Importation of foreign films began to wane in the 1980s, they note, when easy availability of videotape recording technology to consumers made home movie-viewing more popular. “Once VHS happened, that was the first time the sky was falling,” Steve recounts. “People didn’t want to read subtitles on their home screens. But that led to a boom in US indie films.”
The rise of the home theater is a trend that has been coming on for a long time, the Leibers note, but it didn’t stop Americans from wanting to go out and make an evening of seeing a movie with friends – not until Covid-19, at least. “People do like to congregate together, arm to arm, watching something in the dark,” Steve says.
It remains to be seen whether consumers getting used to streaming all their movie fare online will result in that becoming their preferred method, or if the idea of a night out at the movies will take on new luster precisely on account of being withheld for so long.
While New York State began to phase in live movie theater attendance in October, audiences have so far proven reluctant to risk congregating even in large multiplexes, and neighborhood cinemas like Upstate have lacked the resources to reopen. DeDe points out that the smaller of the two Rhinebeck theater spaces could only sell nine tickets if allowed to operate at 25 percent capacity. And she questions whether investing in fancy air-filtration systems would enable them to host a vulnerable audience of mostly older viewers safely.
How and when to reopen will be the first challenge on the plate of Upstate’s new director, likely driven by the success of the vaccination campaign.
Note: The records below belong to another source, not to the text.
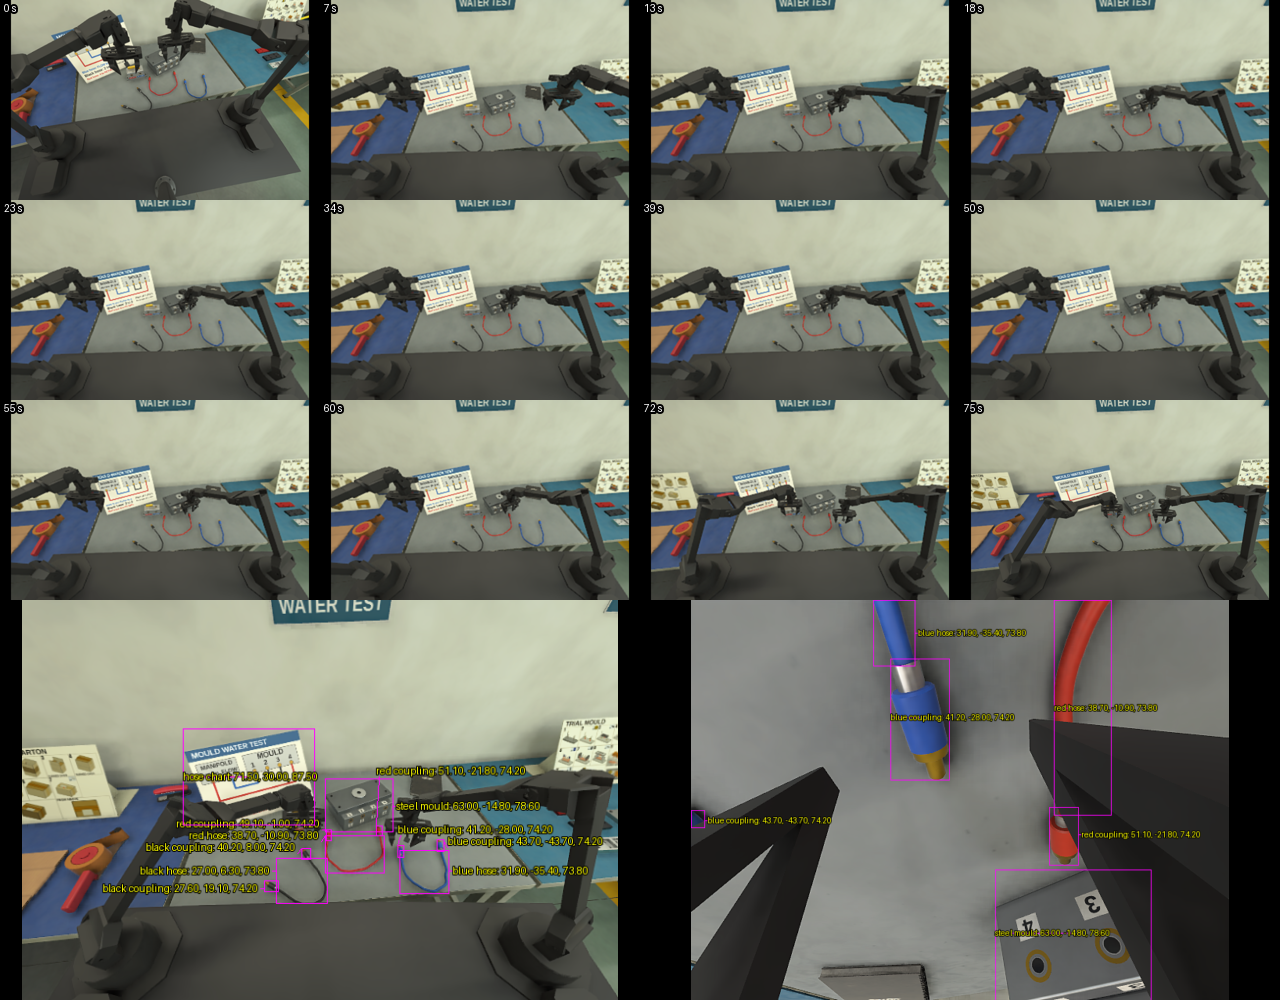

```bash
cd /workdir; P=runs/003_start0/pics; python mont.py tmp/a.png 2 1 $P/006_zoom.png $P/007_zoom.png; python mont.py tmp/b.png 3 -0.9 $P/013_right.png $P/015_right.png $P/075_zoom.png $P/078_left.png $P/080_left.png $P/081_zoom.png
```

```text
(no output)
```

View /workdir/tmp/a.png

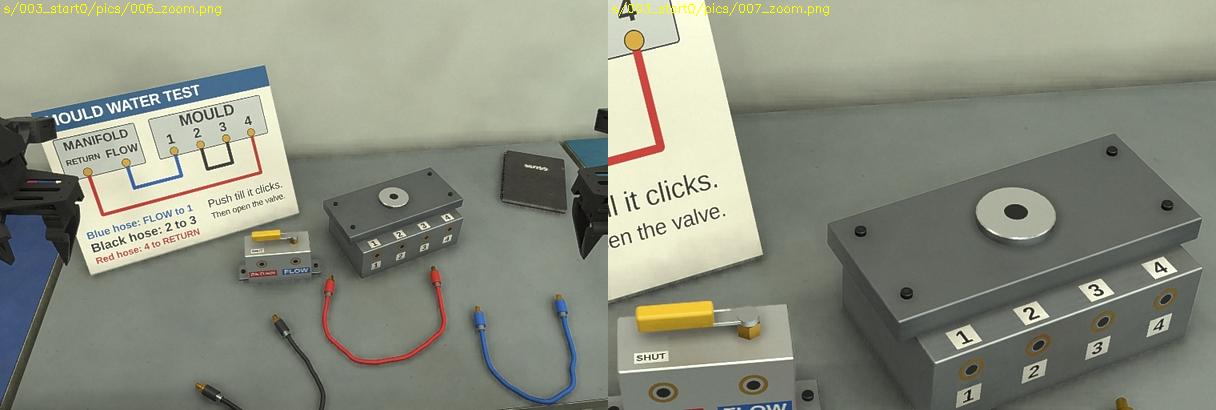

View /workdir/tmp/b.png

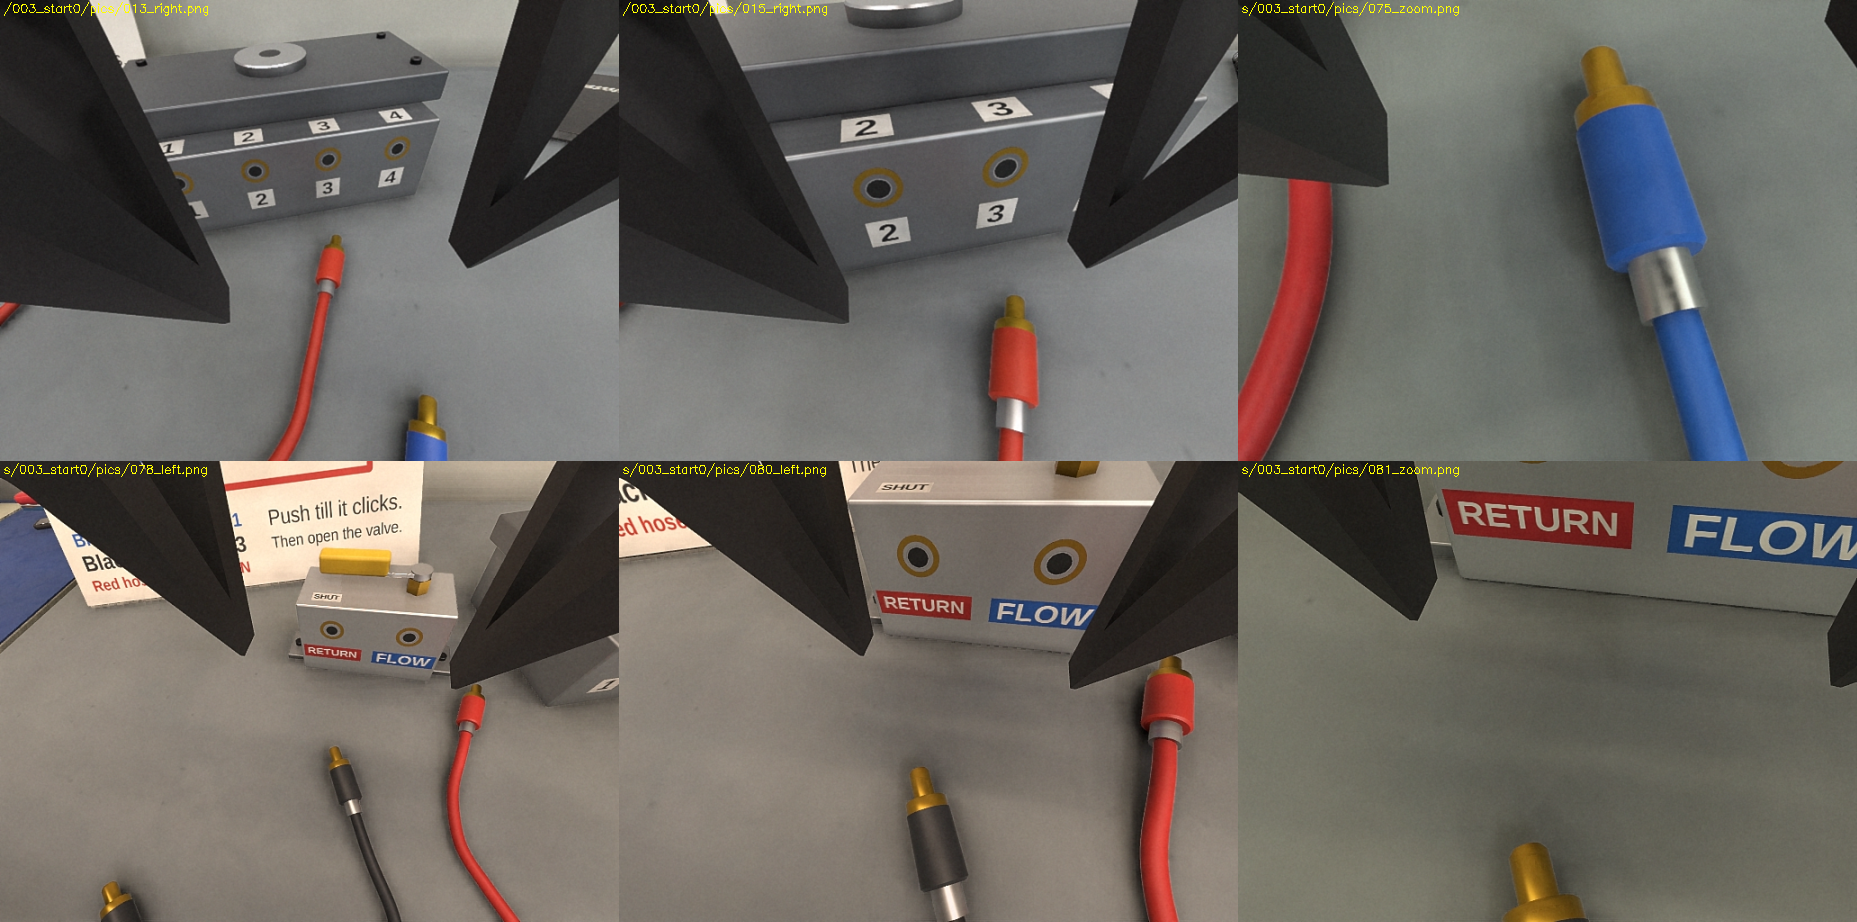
The Leibers will stay on as directors emeriti – at least until Upstate’s 50th anniversary in May 2022. Meanwhile, they’re looking forward to being able to “do some of the things that other people have been doing on Saturday nights for the past 40-some years,” as DeDe puts it. She wants to visit her grandchildren in Brooklyn, pursue hobbies, maybe “participate in the civic life of the community” once she has had some time to unwind. “I think I’d like to be an astronaut,” Steve jokes, before talking about “building a bigger garden, growing more of my own food.”
Once the pandemic is over, they’ll keep on visiting Upstate Films, enjoying movies from the audience without having to worry about cleaning the dregs of real butter out of the popcorn machine at the end of the night. “I’ve been missing the social interaction with our regulars. That’s some of the great joy that I’ve taken from it all these years: having people respond to the programming,” DeDe says. “Hugs and handshakes and going to the movies – I’d like to see them all come back.”